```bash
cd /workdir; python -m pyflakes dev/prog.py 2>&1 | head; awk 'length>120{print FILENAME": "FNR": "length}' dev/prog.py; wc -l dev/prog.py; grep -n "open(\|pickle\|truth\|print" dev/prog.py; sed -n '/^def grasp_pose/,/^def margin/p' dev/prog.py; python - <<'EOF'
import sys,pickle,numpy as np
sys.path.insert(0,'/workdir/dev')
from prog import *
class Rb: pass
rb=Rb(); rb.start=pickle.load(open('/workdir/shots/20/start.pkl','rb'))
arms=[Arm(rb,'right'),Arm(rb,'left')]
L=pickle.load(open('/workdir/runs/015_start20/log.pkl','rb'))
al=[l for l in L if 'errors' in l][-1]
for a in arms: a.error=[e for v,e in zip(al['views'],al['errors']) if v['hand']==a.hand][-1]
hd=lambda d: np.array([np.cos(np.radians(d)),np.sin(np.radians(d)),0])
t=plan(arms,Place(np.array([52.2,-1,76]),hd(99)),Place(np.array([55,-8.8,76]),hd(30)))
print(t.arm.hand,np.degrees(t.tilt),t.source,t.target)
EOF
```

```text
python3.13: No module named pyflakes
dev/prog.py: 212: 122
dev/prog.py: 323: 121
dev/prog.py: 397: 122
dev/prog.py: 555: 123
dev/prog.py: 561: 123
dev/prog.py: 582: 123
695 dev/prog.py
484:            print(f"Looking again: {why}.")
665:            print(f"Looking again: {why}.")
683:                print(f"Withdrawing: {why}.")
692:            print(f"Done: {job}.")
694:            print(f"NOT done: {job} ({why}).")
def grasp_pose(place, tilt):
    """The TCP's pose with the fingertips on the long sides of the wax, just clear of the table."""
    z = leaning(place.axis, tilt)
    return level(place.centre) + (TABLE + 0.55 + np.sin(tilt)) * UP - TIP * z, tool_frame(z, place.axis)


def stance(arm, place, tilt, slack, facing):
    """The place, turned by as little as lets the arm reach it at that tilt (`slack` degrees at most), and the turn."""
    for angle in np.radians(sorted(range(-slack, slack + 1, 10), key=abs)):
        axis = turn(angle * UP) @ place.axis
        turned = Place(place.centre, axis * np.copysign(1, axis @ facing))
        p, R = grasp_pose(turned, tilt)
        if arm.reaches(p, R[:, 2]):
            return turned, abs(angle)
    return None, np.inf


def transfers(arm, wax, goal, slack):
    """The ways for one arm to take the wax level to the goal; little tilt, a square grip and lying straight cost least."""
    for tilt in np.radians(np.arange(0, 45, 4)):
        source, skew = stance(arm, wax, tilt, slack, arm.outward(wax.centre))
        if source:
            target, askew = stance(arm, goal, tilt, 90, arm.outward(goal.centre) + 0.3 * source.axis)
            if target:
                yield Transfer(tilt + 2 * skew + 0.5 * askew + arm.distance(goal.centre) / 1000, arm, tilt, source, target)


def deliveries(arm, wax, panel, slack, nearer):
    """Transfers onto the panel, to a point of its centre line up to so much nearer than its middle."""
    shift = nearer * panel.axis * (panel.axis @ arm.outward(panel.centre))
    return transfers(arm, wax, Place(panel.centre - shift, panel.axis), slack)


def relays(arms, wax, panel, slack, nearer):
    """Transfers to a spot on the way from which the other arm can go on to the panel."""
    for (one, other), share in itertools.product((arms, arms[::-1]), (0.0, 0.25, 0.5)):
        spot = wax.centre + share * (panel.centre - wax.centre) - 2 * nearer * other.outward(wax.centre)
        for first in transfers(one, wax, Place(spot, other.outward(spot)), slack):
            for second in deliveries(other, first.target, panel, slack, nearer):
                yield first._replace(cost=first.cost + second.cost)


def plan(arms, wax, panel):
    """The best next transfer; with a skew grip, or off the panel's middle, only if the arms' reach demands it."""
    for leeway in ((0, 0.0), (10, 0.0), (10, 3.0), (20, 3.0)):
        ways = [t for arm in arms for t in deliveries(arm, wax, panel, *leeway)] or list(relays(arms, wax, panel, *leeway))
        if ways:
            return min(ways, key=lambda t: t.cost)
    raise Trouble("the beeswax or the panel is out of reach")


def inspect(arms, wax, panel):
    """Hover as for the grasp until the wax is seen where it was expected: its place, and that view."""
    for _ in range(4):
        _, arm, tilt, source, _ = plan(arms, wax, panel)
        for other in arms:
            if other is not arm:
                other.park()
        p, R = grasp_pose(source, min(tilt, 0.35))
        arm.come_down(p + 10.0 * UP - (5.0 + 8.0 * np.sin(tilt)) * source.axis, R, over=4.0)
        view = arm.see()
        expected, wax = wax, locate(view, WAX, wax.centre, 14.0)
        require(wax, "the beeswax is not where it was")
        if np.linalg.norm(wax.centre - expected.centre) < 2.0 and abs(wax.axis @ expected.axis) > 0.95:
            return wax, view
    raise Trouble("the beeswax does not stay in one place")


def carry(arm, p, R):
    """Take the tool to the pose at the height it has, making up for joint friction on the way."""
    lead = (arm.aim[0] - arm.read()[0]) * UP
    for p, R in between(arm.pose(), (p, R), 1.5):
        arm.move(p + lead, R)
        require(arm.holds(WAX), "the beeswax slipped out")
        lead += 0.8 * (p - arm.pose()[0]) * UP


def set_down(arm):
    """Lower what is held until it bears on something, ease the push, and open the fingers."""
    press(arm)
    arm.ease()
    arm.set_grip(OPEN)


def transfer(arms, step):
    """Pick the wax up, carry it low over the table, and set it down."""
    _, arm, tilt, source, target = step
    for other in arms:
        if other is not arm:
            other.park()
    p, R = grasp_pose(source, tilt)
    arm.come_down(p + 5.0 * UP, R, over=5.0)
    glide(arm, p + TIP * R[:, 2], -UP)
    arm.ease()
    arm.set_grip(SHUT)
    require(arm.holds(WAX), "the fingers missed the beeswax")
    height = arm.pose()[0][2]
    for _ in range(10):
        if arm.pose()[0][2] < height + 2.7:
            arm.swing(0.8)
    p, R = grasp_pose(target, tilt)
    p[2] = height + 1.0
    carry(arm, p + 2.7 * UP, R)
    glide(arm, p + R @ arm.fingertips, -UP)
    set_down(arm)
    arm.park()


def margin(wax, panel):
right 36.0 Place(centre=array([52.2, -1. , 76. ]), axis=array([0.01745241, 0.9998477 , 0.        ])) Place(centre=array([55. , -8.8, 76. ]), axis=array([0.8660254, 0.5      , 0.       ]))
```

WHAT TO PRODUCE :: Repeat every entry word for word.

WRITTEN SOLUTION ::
```bash
cd /workdir; python -m pyflakes dev/prog.py 2>&1 | head; awk 'length>120{print FILENAME": "FNR": "length}' dev/prog.py; wc -l dev/prog.py; grep -n "open(\|pickle\|truth\|print" dev/prog.py; sed -n '/^def grasp_pose/,/^def margin/p' dev/prog.py; python - <<'EOF'
import sys,pickle,numpy as np
sys.path.insert(0,'/workdir/dev')
from prog import *
class Rb: pass
rb=Rb(); rb.start=pickle.load(open('/workdir/shots/20/start.pkl','rb'))
arms=[Arm(rb,'right'),Arm(rb,'left')]
L=pickle.load(open('/workdir/runs/015_start20/log.pkl','rb'))
al=[l for l in L if 'errors' in l][-1]
for a in arms: a.error=[e for v,e in zip(al['views'],al['errors']) if v['hand']==a.hand][-1]
hd=lambda d: np.array([np.cos(np.radians(d)),np.sin(np.radians(d)),0])
t=plan(arms,Place(np.array([52.2,-1,76]),hd(99)),Place(np.array([55,-8.8,76]),hd(30)))
print(t.arm.hand,np.degrees(t.tilt),t.source,t.target)
EOF
```

```text
python3.13: No module named pyflakes
dev/prog.py: 212: 122
dev/prog.py: 323: 121
dev/prog.py: 397: 122
dev/prog.py: 555: 123
dev/prog.py: 561: 123
dev/prog.py: 582: 123
695 dev/prog.py
484:            print(f"Looking again: {why}.")
665:            print(f"Looking again: {why}.")
683:                print(f"Withdrawing: {why}.")
692:            print(f"Done: {job}.")
694:            print(f"NOT done: {job} ({why}).")
def grasp_pose(place, tilt):
    """The TCP's pose with the fingertips on the long sides of the wax, just clear of the table."""
    z = leaning(place.axis, tilt)
    return level(place.centre) + (TABLE + 0.55 + np.sin(tilt)) * UP - TIP * z, tool_frame(z, place.axis)


def stance(arm, place, tilt, slack, facing):
    """The place, turned by as little as lets the arm reach it at that tilt (`slack` degrees at most), and the turn."""
    for angle in np.radians(sorted(range(-slack, slack + 1, 10), key=abs)):
        axis = turn(angle * UP) @ place.axis
        turned = Place(place.centre, axis * np.copysign(1, axis @ facing))
        p, R = grasp_pose(turned, tilt)
        if arm.reaches(p, R[:, 2]):
            return turned, abs(angle)
    return None, np.inf


def transfers(arm, wax, goal, slack):
    """The ways for one arm to take the wax level to the goal; little tilt, a square grip and lying straight cost least."""
    for tilt in np.radians(np.arange(0, 45, 4)):
        source, skew = stance(arm, wax, tilt, slack, arm.outward(wax.centre))
        if source:
            target, askew = stance(arm, goal, tilt, 90, arm.outward(goal.centre) + 0.3 * source.axis)
            if target:
                yield Transfer(tilt + 2 * skew + 0.5 * askew + arm.distance(goal.centre) / 1000, arm, tilt, source, target)


def deliveries(arm, wax, panel, slack, nearer):
    """Transfers onto the panel, to a point of its centre line up to so much nearer than its middle."""
    shift = nearer * panel.axis * (panel.axis @ arm.outward(panel.centre))
    return transfers(arm, wax, Place(panel.centre - shift, panel.axis), slack)


def relays(arms, wax, panel, slack, nearer):
    """Transfers to a spot on the way from which the other arm can go on to the panel."""
    for (one, other), share in itertools.product((arms, arms[::-1]), (0.0, 0.25, 0.5)):
        spot = wax.centre + share * (panel.centre - wax.centre) - 2 * nearer * other.outward(wax.centre)
        for first in transfers(one, wax, Place(spot, other.outward(spot)), slack):
            for second in deliveries(other, first.target, panel, slack, nearer):
                yield first._replace(cost=first.cost + second.cost)


def plan(arms, wax, panel):
    """The best next transfer; with a skew grip, or off the panel's middle, only if the arms' reach demands it."""
    for leeway in ((0, 0.0), (10, 0.0), (10, 3.0), (20, 3.0)):
        ways = [t for arm in arms for t in deliveries(arm, wax, panel, *leeway)] or list(relays(arms, wax, panel, *leeway))
        if ways:
            return min(ways, key=lambda t: t.cost)
    raise Trouble("the beeswax or the panel is out of reach")


def inspect(arms, wax, panel):
    """Hover as for the grasp until the wax is seen where it was expected: its place, and that view."""
    for _ in range(4):
        _, arm, tilt, source, _ = plan(arms, wax, panel)
        for other in arms:
            if other is not arm:
                other.park()
        p, R = grasp_pose(source, min(tilt, 0.35))
        arm.come_down(p + 10.0 * UP - (5.0 + 8.0 * np.sin(tilt)) * source.axis, R, over=4.0)
        view = arm.see()
        expected, wax = wax, locate(view, WAX, wax.centre, 14.0)
        require(wax, "the beeswax is not where it was")
        if np.linalg.norm(wax.centre - expected.centre) < 2.0 and abs(wax.axis @ expected.axis) > 0.95:
            return wax, view
    raise Trouble("the beeswax does not stay in one place")


def carry(arm, p, R):
    """Take the tool to the pose at the height it has, making up for joint friction on the way."""
    lead = (arm.aim[0] - arm.read()[0]) * UP
    for p, R in between(arm.pose(), (p, R), 1.5):
        arm.move(p + lead, R)
        require(arm.holds(WAX), "the beeswax slipped out")
        lead += 0.8 * (p - arm.pose()[0]) * UP


def set_down(arm):
    """Lower what is held until it bears on something, ease the push, and open the fingers."""
    press(arm)
    arm.ease()
    arm.set_grip(OPEN)


def transfer(arms, step):
    """Pick the wax up, carry it low over the table, and set it down."""
    _, arm, tilt, source, target = step
    for other in arms:
        if other is not arm:
            other.park()
    p, R = grasp_pose(source, tilt)
    arm.come_down(p + 5.0 * UP, R, over=5.0)
    glide(arm, p + TIP * R[:, 2], -UP)
    arm.ease()
    arm.set_grip(SHUT)
    require(arm.holds(WAX), "the fingers missed the beeswax")
    height = arm.pose()[0][2]
    for _ in range(10):
        if arm.pose()[0][2] < height + 2.7:
            arm.swing(0.8)
    p, R = grasp_pose(target, tilt)
    p[2] = height + 1.0
    carry(arm, p + 2.7 * UP, R)
    glide(arm, p + R @ arm.fingertips, -UP)
    set_down(arm)
    arm.park()


def margin(wax, panel):
right 36.0 Place(centre=array([52.2, -1. , 76. ]), axis=array([0.01745241, 0.9998477 , 0.        ])) Place(centre=array([55. , -8.8, 76. ]), axis=array([0.8660254, 0.5      , 0.       ]))
```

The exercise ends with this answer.